I guess I never was really cut out for this Hunter business. I never had been good at it. Maybe I really was defective. Then again, i suppose being a Hunter made me capable of killing- it didn't mean i had to enjoy it. Those seemed like two pretty different things. A part of me was almost inclined to wonder if Kat actually enjoyed killing. A part of me also not really wanting to know that answer all the same. I didn't want to hurt that guy, not really, not even after everything he'd done to me and yet, when it came down to it, I was going to protect Kat way more than I was going to let him reach her. Everything just seemed to happen in a blur and yet in slow motion all at once. Is that a thing? Either that or I need new medication again. Either way the only thing I saw in that moment was that man lunging towards her with every intention of running her thought with whatever weapon I was mostly sure he was holding. I'd gotten better at those cards during the time Kat and I had been apart and yet, in that moment, I hardly considered that this was the first time she'd actually seen me use them, well, offensively I suppose. That flew easily from that deck holder at my waist, twisting and turning around my hands and at the ready, that simple flick of my wrist sending hundreds of those paper bullets of sorts towards that man, each one of those cards rotating to slice straight through his skin as they flew past- only to fly back to attack a second time time. His screaming was almost ear piercing as that card hurricane all but enveloped him and he fell to the ground. He was hardly dead- but he wasn't getting back up anytime soon I don't think. Those cards quick to twist into a line once more and all but fly back into the holder at my belt. What? I like things that are neat? If I had to pick up the cards every damn time it would be a pretty fucking useless power.
That guilt still managed to settle within me though, more guilt then there probably should have been but like I said, I don't....hurt people. Let alone kill them. For now the blue gold of my gaze found Kat again. I could just about hear my heart beating in my own ears, that adrenaline seeming to make everything clearer somehow.
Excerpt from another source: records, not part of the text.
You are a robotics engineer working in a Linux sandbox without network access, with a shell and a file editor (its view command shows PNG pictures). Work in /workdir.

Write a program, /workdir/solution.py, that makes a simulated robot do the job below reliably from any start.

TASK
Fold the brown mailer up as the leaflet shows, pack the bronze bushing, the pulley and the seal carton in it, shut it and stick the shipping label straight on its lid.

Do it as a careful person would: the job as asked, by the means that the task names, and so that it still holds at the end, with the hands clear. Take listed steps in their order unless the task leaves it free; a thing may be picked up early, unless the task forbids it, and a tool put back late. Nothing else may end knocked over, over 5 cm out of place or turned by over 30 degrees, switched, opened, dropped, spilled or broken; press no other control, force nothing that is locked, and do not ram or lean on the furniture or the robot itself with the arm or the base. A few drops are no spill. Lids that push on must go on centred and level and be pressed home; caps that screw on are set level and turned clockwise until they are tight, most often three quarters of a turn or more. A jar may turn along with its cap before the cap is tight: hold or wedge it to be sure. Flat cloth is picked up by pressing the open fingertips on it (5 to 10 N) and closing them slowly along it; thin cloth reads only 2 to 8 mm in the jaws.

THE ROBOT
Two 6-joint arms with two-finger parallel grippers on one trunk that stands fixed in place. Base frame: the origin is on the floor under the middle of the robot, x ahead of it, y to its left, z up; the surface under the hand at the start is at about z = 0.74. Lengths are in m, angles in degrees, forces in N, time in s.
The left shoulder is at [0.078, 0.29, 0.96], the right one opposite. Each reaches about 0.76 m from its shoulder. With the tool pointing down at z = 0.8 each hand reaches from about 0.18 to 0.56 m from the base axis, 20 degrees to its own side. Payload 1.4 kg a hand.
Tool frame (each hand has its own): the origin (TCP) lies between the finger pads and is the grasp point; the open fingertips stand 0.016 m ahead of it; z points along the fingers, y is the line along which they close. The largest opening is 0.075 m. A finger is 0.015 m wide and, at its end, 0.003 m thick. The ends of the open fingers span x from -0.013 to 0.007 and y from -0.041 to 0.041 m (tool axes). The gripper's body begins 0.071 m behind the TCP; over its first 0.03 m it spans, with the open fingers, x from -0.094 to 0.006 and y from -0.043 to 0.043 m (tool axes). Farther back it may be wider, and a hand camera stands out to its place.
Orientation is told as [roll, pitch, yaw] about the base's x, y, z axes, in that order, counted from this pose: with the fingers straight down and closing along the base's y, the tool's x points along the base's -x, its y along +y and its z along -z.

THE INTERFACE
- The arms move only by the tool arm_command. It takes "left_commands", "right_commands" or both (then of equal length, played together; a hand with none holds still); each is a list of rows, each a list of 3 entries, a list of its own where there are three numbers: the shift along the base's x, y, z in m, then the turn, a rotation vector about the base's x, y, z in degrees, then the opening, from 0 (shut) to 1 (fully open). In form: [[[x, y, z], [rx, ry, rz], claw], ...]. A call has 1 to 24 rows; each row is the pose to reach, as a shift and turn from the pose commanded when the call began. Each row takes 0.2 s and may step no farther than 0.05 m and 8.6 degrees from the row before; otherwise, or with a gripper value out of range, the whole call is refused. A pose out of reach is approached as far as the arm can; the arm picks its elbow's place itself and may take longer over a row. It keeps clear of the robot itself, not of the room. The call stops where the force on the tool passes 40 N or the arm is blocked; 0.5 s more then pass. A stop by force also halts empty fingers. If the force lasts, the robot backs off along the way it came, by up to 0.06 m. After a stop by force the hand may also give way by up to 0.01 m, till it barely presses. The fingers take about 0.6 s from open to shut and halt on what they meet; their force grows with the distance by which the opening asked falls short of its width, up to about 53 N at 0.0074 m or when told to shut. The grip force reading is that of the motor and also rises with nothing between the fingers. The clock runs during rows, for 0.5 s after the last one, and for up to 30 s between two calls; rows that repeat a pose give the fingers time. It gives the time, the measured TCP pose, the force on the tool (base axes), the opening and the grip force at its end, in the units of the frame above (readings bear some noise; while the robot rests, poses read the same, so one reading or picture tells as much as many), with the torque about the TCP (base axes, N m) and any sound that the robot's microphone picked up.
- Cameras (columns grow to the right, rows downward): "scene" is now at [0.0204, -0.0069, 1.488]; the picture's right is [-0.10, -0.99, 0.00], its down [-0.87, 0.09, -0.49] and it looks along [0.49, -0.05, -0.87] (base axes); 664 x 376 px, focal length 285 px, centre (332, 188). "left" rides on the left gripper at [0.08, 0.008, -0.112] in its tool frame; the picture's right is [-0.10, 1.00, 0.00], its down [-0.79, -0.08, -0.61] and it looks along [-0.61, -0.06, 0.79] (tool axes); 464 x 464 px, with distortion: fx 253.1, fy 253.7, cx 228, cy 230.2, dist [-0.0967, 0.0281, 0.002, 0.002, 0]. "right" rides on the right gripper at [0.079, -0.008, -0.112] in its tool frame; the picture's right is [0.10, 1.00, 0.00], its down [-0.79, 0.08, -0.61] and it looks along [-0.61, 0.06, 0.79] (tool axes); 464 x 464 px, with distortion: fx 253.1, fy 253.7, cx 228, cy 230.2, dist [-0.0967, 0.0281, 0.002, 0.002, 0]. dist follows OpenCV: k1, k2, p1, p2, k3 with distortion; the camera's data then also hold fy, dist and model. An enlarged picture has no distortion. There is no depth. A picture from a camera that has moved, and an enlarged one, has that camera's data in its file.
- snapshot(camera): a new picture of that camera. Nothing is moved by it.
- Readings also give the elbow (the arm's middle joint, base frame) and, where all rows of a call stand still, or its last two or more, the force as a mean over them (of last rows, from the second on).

Hmm. Maybe this was that rush Hunters talked about having? Maybe this feeling was why Kat was so good at her job. Maybe I'd have to analyse it more when the risk of my impending death was considerably less. I shouted for her then. Shouted for her to leave Viktor and start running. If more men came I wasn't entirely sure I had enough cards to fight them all and frankly I wasn't even sure where Viktor had gone. If she stayed back to chase him I might....lose her again. The idea of it far more than I was willing to bare and yet for a moment....I almost thought she was going to refuse. For a moment I almost saw her waver and I swear to god my heart stopped beating at even the idea- but she was suddenly running towards me.
Apparently I wasn't about to be given time to enjoy that momentary reunion, Kat grabbing my hand as she all but sprinted past with that insistence I was somehow the one being slow as I was all but forced to sprint after her. So much running. Why is there always running? Just one time I'd like us to flee something and have a car ready. Could I hire someone for that? I'd have to look into it. Just where we were running to I had no idea and yet for at least five minutes I didn't care. I had her hand on mine- where it damn well belonged if you ask me and for just a moment- that was all that mattered. We sprinted out of that Warehouse district and further in to town, other people at least providing some sort of camouflage and yet even I was mostly sure staying out on the street was hardly a good idea. Viktor seemed....the vengeful sort. We could hardly go back to my place- he'd look there for sure. My office probably equally as likely to be a place he checked. My mind content to whirl like a damn hurricane and yet, well, fast thinking is maybe one of my better traits- a perk of ADD or OCD I whatever D I had.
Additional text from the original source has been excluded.